Fermín negó, descendiendo de la escalera con agilidad felina.

—Qué va. Si su padre es un santo. Además estaba muy contento al ver que se ha echado usted novia.

—¿Qué?

Fermín me guiñó un ojo, relamiéndose.

—Ay, granujilla, qué callado se lo tenía usted. Y qué niña, oiga, para cortar el tráfico. De un fino que de qué. Se conoce que ha ido a buenos colegios, aunque tenía un vicio en la mirada... Mire, si no tuviese yo el corazón robado con la Bernarda, porque no le he contado a usted todavía lo de nuestra merienda...

chispas salían, oiga, chispas, que parecía la noche de San Juan...

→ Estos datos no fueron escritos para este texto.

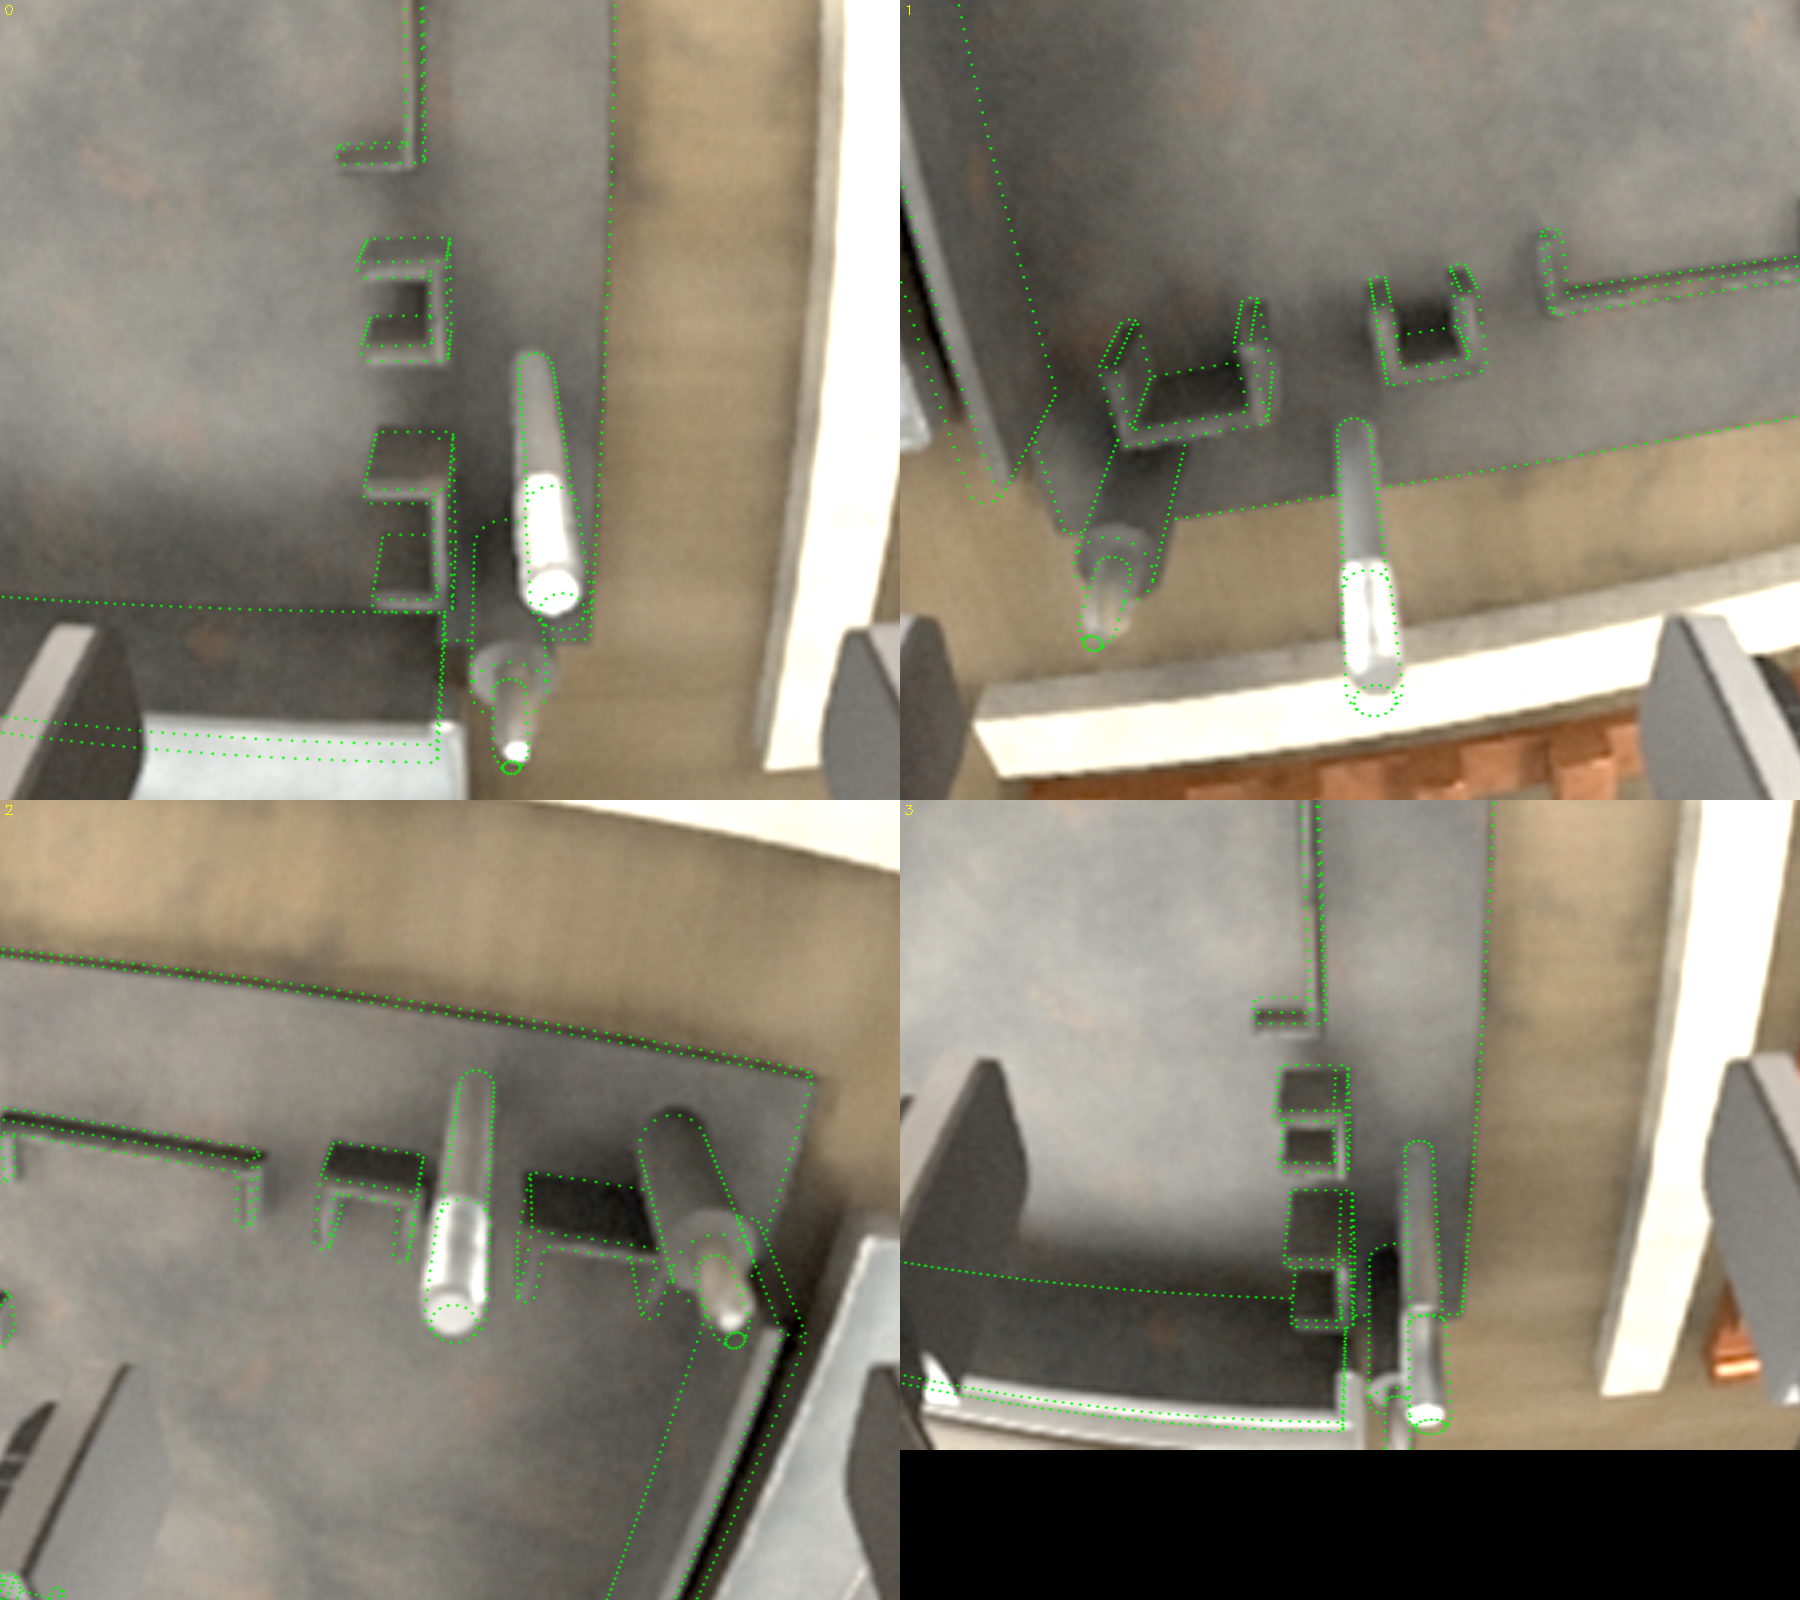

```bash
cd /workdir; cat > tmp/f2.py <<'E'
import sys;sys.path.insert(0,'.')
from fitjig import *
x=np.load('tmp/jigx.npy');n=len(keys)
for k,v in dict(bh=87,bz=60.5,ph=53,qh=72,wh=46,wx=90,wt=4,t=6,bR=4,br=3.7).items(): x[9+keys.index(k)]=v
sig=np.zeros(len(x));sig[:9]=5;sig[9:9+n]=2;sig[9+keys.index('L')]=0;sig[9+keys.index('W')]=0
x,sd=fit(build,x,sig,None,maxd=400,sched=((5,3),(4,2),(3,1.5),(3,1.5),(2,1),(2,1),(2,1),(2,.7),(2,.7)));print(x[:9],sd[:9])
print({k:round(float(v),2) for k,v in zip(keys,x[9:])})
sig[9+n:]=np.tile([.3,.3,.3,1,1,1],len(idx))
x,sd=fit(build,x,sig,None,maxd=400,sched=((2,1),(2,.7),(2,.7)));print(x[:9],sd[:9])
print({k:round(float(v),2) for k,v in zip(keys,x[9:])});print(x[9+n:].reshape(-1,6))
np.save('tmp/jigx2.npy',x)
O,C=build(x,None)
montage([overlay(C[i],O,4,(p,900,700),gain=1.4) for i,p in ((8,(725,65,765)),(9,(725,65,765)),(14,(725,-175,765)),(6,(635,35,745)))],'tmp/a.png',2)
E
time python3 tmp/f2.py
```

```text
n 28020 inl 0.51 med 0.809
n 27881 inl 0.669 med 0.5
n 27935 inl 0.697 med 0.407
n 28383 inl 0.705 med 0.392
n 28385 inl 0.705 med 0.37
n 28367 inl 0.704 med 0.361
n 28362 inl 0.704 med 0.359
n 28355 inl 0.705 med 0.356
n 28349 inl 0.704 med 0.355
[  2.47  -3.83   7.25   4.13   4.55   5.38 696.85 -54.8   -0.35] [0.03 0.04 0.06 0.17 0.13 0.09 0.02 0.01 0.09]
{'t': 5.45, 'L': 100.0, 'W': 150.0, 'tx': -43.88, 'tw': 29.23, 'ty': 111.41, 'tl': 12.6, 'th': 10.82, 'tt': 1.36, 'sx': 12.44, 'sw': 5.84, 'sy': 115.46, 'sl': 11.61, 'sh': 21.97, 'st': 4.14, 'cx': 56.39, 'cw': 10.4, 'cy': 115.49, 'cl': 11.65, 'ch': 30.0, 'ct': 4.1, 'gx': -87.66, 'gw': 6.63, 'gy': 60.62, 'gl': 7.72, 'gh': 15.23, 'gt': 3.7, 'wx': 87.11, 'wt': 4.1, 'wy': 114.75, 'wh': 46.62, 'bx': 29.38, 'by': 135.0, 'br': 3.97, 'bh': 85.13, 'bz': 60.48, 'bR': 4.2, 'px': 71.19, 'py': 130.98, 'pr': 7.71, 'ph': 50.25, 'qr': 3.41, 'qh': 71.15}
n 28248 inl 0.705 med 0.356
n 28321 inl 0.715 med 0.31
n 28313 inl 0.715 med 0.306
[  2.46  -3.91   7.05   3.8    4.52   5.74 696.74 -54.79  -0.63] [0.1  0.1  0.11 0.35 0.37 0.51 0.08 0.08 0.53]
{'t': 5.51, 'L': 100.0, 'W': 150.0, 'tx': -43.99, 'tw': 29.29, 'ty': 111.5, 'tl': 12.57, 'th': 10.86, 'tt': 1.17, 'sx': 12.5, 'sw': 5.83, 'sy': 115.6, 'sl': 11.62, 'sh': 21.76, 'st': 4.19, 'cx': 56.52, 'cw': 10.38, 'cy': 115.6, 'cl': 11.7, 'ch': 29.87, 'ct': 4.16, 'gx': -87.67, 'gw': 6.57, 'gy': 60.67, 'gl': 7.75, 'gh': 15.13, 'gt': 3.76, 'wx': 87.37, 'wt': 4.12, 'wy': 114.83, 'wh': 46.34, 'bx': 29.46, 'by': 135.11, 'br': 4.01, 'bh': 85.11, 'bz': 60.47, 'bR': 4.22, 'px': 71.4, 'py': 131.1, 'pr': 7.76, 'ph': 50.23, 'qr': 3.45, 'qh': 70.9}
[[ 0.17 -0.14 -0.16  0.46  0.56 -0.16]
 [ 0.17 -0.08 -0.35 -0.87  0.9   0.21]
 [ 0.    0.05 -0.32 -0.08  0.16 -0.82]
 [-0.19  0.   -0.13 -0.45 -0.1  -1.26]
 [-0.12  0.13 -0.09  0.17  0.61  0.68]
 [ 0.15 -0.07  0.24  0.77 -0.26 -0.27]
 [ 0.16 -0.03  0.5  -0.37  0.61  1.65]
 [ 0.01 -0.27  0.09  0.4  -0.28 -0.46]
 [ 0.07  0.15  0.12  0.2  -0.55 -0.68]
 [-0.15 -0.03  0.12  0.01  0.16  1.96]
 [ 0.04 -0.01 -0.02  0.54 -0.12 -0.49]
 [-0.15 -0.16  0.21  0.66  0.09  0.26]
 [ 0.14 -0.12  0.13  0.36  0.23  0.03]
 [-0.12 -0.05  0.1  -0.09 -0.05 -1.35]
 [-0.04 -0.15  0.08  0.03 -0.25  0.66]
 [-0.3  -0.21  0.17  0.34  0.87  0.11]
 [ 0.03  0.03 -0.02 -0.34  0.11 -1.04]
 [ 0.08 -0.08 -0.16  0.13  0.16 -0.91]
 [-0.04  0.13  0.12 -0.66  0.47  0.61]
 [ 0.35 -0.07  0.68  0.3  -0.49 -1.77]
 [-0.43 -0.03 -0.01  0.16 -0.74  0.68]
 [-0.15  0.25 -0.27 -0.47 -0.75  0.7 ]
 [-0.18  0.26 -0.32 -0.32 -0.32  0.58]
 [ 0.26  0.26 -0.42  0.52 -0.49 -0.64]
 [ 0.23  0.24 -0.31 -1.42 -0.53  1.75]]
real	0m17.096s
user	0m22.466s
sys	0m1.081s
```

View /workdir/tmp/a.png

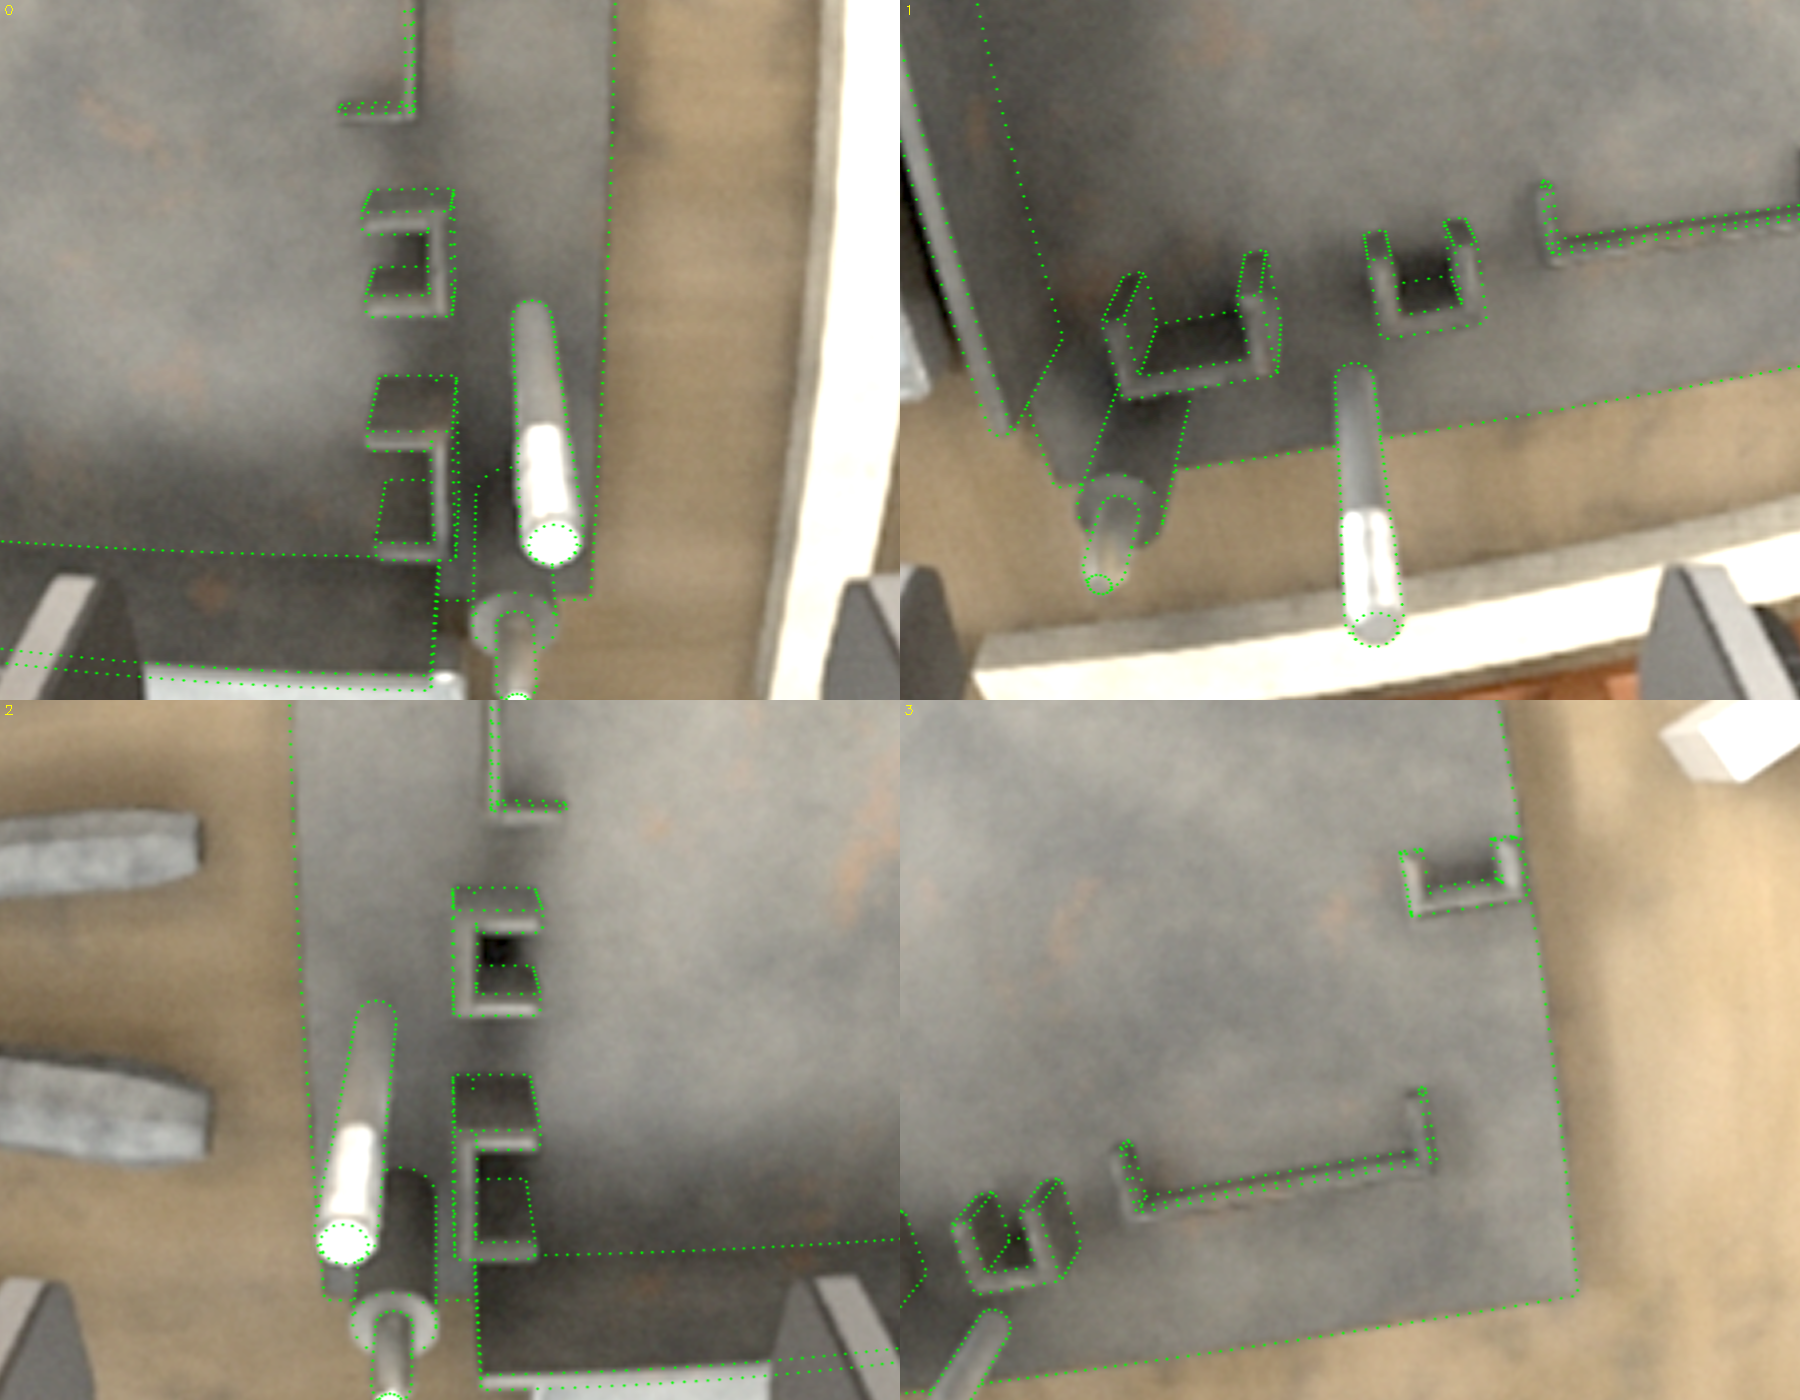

—Fermín —le corté—. ¿De qué demonios está usted hablando?

—De su novia.

—Yo no tengo novia, Fermín.

—Bueno, ahora ustedes los jóvenes a eso lo llaman cualquier cosa,

«güirlifrend» o...

—Fermín, rebobine. ¿De qué está hablando?

Fermín Romero de Torres me miró desconcertado, juntando los dedos de una mano y gesticulando al uso siciliano. A ver. Esta tarde, hará cosa de una hora u hora y media, una señorita de bandera pasó por aquí y preguntó por usted. Su padre de usted y servidor estábamos de cuerpo presente y le puedo asegurar sin lugar a dudas que la muchacha no tenía las pintas de ser un aparecido. Le podría describir a usted hasta el olor. A lavanda, pero más dulce. Como un bollito recién hecho.

—¿Dijo acaso el bollito que era mi novia?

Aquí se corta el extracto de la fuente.